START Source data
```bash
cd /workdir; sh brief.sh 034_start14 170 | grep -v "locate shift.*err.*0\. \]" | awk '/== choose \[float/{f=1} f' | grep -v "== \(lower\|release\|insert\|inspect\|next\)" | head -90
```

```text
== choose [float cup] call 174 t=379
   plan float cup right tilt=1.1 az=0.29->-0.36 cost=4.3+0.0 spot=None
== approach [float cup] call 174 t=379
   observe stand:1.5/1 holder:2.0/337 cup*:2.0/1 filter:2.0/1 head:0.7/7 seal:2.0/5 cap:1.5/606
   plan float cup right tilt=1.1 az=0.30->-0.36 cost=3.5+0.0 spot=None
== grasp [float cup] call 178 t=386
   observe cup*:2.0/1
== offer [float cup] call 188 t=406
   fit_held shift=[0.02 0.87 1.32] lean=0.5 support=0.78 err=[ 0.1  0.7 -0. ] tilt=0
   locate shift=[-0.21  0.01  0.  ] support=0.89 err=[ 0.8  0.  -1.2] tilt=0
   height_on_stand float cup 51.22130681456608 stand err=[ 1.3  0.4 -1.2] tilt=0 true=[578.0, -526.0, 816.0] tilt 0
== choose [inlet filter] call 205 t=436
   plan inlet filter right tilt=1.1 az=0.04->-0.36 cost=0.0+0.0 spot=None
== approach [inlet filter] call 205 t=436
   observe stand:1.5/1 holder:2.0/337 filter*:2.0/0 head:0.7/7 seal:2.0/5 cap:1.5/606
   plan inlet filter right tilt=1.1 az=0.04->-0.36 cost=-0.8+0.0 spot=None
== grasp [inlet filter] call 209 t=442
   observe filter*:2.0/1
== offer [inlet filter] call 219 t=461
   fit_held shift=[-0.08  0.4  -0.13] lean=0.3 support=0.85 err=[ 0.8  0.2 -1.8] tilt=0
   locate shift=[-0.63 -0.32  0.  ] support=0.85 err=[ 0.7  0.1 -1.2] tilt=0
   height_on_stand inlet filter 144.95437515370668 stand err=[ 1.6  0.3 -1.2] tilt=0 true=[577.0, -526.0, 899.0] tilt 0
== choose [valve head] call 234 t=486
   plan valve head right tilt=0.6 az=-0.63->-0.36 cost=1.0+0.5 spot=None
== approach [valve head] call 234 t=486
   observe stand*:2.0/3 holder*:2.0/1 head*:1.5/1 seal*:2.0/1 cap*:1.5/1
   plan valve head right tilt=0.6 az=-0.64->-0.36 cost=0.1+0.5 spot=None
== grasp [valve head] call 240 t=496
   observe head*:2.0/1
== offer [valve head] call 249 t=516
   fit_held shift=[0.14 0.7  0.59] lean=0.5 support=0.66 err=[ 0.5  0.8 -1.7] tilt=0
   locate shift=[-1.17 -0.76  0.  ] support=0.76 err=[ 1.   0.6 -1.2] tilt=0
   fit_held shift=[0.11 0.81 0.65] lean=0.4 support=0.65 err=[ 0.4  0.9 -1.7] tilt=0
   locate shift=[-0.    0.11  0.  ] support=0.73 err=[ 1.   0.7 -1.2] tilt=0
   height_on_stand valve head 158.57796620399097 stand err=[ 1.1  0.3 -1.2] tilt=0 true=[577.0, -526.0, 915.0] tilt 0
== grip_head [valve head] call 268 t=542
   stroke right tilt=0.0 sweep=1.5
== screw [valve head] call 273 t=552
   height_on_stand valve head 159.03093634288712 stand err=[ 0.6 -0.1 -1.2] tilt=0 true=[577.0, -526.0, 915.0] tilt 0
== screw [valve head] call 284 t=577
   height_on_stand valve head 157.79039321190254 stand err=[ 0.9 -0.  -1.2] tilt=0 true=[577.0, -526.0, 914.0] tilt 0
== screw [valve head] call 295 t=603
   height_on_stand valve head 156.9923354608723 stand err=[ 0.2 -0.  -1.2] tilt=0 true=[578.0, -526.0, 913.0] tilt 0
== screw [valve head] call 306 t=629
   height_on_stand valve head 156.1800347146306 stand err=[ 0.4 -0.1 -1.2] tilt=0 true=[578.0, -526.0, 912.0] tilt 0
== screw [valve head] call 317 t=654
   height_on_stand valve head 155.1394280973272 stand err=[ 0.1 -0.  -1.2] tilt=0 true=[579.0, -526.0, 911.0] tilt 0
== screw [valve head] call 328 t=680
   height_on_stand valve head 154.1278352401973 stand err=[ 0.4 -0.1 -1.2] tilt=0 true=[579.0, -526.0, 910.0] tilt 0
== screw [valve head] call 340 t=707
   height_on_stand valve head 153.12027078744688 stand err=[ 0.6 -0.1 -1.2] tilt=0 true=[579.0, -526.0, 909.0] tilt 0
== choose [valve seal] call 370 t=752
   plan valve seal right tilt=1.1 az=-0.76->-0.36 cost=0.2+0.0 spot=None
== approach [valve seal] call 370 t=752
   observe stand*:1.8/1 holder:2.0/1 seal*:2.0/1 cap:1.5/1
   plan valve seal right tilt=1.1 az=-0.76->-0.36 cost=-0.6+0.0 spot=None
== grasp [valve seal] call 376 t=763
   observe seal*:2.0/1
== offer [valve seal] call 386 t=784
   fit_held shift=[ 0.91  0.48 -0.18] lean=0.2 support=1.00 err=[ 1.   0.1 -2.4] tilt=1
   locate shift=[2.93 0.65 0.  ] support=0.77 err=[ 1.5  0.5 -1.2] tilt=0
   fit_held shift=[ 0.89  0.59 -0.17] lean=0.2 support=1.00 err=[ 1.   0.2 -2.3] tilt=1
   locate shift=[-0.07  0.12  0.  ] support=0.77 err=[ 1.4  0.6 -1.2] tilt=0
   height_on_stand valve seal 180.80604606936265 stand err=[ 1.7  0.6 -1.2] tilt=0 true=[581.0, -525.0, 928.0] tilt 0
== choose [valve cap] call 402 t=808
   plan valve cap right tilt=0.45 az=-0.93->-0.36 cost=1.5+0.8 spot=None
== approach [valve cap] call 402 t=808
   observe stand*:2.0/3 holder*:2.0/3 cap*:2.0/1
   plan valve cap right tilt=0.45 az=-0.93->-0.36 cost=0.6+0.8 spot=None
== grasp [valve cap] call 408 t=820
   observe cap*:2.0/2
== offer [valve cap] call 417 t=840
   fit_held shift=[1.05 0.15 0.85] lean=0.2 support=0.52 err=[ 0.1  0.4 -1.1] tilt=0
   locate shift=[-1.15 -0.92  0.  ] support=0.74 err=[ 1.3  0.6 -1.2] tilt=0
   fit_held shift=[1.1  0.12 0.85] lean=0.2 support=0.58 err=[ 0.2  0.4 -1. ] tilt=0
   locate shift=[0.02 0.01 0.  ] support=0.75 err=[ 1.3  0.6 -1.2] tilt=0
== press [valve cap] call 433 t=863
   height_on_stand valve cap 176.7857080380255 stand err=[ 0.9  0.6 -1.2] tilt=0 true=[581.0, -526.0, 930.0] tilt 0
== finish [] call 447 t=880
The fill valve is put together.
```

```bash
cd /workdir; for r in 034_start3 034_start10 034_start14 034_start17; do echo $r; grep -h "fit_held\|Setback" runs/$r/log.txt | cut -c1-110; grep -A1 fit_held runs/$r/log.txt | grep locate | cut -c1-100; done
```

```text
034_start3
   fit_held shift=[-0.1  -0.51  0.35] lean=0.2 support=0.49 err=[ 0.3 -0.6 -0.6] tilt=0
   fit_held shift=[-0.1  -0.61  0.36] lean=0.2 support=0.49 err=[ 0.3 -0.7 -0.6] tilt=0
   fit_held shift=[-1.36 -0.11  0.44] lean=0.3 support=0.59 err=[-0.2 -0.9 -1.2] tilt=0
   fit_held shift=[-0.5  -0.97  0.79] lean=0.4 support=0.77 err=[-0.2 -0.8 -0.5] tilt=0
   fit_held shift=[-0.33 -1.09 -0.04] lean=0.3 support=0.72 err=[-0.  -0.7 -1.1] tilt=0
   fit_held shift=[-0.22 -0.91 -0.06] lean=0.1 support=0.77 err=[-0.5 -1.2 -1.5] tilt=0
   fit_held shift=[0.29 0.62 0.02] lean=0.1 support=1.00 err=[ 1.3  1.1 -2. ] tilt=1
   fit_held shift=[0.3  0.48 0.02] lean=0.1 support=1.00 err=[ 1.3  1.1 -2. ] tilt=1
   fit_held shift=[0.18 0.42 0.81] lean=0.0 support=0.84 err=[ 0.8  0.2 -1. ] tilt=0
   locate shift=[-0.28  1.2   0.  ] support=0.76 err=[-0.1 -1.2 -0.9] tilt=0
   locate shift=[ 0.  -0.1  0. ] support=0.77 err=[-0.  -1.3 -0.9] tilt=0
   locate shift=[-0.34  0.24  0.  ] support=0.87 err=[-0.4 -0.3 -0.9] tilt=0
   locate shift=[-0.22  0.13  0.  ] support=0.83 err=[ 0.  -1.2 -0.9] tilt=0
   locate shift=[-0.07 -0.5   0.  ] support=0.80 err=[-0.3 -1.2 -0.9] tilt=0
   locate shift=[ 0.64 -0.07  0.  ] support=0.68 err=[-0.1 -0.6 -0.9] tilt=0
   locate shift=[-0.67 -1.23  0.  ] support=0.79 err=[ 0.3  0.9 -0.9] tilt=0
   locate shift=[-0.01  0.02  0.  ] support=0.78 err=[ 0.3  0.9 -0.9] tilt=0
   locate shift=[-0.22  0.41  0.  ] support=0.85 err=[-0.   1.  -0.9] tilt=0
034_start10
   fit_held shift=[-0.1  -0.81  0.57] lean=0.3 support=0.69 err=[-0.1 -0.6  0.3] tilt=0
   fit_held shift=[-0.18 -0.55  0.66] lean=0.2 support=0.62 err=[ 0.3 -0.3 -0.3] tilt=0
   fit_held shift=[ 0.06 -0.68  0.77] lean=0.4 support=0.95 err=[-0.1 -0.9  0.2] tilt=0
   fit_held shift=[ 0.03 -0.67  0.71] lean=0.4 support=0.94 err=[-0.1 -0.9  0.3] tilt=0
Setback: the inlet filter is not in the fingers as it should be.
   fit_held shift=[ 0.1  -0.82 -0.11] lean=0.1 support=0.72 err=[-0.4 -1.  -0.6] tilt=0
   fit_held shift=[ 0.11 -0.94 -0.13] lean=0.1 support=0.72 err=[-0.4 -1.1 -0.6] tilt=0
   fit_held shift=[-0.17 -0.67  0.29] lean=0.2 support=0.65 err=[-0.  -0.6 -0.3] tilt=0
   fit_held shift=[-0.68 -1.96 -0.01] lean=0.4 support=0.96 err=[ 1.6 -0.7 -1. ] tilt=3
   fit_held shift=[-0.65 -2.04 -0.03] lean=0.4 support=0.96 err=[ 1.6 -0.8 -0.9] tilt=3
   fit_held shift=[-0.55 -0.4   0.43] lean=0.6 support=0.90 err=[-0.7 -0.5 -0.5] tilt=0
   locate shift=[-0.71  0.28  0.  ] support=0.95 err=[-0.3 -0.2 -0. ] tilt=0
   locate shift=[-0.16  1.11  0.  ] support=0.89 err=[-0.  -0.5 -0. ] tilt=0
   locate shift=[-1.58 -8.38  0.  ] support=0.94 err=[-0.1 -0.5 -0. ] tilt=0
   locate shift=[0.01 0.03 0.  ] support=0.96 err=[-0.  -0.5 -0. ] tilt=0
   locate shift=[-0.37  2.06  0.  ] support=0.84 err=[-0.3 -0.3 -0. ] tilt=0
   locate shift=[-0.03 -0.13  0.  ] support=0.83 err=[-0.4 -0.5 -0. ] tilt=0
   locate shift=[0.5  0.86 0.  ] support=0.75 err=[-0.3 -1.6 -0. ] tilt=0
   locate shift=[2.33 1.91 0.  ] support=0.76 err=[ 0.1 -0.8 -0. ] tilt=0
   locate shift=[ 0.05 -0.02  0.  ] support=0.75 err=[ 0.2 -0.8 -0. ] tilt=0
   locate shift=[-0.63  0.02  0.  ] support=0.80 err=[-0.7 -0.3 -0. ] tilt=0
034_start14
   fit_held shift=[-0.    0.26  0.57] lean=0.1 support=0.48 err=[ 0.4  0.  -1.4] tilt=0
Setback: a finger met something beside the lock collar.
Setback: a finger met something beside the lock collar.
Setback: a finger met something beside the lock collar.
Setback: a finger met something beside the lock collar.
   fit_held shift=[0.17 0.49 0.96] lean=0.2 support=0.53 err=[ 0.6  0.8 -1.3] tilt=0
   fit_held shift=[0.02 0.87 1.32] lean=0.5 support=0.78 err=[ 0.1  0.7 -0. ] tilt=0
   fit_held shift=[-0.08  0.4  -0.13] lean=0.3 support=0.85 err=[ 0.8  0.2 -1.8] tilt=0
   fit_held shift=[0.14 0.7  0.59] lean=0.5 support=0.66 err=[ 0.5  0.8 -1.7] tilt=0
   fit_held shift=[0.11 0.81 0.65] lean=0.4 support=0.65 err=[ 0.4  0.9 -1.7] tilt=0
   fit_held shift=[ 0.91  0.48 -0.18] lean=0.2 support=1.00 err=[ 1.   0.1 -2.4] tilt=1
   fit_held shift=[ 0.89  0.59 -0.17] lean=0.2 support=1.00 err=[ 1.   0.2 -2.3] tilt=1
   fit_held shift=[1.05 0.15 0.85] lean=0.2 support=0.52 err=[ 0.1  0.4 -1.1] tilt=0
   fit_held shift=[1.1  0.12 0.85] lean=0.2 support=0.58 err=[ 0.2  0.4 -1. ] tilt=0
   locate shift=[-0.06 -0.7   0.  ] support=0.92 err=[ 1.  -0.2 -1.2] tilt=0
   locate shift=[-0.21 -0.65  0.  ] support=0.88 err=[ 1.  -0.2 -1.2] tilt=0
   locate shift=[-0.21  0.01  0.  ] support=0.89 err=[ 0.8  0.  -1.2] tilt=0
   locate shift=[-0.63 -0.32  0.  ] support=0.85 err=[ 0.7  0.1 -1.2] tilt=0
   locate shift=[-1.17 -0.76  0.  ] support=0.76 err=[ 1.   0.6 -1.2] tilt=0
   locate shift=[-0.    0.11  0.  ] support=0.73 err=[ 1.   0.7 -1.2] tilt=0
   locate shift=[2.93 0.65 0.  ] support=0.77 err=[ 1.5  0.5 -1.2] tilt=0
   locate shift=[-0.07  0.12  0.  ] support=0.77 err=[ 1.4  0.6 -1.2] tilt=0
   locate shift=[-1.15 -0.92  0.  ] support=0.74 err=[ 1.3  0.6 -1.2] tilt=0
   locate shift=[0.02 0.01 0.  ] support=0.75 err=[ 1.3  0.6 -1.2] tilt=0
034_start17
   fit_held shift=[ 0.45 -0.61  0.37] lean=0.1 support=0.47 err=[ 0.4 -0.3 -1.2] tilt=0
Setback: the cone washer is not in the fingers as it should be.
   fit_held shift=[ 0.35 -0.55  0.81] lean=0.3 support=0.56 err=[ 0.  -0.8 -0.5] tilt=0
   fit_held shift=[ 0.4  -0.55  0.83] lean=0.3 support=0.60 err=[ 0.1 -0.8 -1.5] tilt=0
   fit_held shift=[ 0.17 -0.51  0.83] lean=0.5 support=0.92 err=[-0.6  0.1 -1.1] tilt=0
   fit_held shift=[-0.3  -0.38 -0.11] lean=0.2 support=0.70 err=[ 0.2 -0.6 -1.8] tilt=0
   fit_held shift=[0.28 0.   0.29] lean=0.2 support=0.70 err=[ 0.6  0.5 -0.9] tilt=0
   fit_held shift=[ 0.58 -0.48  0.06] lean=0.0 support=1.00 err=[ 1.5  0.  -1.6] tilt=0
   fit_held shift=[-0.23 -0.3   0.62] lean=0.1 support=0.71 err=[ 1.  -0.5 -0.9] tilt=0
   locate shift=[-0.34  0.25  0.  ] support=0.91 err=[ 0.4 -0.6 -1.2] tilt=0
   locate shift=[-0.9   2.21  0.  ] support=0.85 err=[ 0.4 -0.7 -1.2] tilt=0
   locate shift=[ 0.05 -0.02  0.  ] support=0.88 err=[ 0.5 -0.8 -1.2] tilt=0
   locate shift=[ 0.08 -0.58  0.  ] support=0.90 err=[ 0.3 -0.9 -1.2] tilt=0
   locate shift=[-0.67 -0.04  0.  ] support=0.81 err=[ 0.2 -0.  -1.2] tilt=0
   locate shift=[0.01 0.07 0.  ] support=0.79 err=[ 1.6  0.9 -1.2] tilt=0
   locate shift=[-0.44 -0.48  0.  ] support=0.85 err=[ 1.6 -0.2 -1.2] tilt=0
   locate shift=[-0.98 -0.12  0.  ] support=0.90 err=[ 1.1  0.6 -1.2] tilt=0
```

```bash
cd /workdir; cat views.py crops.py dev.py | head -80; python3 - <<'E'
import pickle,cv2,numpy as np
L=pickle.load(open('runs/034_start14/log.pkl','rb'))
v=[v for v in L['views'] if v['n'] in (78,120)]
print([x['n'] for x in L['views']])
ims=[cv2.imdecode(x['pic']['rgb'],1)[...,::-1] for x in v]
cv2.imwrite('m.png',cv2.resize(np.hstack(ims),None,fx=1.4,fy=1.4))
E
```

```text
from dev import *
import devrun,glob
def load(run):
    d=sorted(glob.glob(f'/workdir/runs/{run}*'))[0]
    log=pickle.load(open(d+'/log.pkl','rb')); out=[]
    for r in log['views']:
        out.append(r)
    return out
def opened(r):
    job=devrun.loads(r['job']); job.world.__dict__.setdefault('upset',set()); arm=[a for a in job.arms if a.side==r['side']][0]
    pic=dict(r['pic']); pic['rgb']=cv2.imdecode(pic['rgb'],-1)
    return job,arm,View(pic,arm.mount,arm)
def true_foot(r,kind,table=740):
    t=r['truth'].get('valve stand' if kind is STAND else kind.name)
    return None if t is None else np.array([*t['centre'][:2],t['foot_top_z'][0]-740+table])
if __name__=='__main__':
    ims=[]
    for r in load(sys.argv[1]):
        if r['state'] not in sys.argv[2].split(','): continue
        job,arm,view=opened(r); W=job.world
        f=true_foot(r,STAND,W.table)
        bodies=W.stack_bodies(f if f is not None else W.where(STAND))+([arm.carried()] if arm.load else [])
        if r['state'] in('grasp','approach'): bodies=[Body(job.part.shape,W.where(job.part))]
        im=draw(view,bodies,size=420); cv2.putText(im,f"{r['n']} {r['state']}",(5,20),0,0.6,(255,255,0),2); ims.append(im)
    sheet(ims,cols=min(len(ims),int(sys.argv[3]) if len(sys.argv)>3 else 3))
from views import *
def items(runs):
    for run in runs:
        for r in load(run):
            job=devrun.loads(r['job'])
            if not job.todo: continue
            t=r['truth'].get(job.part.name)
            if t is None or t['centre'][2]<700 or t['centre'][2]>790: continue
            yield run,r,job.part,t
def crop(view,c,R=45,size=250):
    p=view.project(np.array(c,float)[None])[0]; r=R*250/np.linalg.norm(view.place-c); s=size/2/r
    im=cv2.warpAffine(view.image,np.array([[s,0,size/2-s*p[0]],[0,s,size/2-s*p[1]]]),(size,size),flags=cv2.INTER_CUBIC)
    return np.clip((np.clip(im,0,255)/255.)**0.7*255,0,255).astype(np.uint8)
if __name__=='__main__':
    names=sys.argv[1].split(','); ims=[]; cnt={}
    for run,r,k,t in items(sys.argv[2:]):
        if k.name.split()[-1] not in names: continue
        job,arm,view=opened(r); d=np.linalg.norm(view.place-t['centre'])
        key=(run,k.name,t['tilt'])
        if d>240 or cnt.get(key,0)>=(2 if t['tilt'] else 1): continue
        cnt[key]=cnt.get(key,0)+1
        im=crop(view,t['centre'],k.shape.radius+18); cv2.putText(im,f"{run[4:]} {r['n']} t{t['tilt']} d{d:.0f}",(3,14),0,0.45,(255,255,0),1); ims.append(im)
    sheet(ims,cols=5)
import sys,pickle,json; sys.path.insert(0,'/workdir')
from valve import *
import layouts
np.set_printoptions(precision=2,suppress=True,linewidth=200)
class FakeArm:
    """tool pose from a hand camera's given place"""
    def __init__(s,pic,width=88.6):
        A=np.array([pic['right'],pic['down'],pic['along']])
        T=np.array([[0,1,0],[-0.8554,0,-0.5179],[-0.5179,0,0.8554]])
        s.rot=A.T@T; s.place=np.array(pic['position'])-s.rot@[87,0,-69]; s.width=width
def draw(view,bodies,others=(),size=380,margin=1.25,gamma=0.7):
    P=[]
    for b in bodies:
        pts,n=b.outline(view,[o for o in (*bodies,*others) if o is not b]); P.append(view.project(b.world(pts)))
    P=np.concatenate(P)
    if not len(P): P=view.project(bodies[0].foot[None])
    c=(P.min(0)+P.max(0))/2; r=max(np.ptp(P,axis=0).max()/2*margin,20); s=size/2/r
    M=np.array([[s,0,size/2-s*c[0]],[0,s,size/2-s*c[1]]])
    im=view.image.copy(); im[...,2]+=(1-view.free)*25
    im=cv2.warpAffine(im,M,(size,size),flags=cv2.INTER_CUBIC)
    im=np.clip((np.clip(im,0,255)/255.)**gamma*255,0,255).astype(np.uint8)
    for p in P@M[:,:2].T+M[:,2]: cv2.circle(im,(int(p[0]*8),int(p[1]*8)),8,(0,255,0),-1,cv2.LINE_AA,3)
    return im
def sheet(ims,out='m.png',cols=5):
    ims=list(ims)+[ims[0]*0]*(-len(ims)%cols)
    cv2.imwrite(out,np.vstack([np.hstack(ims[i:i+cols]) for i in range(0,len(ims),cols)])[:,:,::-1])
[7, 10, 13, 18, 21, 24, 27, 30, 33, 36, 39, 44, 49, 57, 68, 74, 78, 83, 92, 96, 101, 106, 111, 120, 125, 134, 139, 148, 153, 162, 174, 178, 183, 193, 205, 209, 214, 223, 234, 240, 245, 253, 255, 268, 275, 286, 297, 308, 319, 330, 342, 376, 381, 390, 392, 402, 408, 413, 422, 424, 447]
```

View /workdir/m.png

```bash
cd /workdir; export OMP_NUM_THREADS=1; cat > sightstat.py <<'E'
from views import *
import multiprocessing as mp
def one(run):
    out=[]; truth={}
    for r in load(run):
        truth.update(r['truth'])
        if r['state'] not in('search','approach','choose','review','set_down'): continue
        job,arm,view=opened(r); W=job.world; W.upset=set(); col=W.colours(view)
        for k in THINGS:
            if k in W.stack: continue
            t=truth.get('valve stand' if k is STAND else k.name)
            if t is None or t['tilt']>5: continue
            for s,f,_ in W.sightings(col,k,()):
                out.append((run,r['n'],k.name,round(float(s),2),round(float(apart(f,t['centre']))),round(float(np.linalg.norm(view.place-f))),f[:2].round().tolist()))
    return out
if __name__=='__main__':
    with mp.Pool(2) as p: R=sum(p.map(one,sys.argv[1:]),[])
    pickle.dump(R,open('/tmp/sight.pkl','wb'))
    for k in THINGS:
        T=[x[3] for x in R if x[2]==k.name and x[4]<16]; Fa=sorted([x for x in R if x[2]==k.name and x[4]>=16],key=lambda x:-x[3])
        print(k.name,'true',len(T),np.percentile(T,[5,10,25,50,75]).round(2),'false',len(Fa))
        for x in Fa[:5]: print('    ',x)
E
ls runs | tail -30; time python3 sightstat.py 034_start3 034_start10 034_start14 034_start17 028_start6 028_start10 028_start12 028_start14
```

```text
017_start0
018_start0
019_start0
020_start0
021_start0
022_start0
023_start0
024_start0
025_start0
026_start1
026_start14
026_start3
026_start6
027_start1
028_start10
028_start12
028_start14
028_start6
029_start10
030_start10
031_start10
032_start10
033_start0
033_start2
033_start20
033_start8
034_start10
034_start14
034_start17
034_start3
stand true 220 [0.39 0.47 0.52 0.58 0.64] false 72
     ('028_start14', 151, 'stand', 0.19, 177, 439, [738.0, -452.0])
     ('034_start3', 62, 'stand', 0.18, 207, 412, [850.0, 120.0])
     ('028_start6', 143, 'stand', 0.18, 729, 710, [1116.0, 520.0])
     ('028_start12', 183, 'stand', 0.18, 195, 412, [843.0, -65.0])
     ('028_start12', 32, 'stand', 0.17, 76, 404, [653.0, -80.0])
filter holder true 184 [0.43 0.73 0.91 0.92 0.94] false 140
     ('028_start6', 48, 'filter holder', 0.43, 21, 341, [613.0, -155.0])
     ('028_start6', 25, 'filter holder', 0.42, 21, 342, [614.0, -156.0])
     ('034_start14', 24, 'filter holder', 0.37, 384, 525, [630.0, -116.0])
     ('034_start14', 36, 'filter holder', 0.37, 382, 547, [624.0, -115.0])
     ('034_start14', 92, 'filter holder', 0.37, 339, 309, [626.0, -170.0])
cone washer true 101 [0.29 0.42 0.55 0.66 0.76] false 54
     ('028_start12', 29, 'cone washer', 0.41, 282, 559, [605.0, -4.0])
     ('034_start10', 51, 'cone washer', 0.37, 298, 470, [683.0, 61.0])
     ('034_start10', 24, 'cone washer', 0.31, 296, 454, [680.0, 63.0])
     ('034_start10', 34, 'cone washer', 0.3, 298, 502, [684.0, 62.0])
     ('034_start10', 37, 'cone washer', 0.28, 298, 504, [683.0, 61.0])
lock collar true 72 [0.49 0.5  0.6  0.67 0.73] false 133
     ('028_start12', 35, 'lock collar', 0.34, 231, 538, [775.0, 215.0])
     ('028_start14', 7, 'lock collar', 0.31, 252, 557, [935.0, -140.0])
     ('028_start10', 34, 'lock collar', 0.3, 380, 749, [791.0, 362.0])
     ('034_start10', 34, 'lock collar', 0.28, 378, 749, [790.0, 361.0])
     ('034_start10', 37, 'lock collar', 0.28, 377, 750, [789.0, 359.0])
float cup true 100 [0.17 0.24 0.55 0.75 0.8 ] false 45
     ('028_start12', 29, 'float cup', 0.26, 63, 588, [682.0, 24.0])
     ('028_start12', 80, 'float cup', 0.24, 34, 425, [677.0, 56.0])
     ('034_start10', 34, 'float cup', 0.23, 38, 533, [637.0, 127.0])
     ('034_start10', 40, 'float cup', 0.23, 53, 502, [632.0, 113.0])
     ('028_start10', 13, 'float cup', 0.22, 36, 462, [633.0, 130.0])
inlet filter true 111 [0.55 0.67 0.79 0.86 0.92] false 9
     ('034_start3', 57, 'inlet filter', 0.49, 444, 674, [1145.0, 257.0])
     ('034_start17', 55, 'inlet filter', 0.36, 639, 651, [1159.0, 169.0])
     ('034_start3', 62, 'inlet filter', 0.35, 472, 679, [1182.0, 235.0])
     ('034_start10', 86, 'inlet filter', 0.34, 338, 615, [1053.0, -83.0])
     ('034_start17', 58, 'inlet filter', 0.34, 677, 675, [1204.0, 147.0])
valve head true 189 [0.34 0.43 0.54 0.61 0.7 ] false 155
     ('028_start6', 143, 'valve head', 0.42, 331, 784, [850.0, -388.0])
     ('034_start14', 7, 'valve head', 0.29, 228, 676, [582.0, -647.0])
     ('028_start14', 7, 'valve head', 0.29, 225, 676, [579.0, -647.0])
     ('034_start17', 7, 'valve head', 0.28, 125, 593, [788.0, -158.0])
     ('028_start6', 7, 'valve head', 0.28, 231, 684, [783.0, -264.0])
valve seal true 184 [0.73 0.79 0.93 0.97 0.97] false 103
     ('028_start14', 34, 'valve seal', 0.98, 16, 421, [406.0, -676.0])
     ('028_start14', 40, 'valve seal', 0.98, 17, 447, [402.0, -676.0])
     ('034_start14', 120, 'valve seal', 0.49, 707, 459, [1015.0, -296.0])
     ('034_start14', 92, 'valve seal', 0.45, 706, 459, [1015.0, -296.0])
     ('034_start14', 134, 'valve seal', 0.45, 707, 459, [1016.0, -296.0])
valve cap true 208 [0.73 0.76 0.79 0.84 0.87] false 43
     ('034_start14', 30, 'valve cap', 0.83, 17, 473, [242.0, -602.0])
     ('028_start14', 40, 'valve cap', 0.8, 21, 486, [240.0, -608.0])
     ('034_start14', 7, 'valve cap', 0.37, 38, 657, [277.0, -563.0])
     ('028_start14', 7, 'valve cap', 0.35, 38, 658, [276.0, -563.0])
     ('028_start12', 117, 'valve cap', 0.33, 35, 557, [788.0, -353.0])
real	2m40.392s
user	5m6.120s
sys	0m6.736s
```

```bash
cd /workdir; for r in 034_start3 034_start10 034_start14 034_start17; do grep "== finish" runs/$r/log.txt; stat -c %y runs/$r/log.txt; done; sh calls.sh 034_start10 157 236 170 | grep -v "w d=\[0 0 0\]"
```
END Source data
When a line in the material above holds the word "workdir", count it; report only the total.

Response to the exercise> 8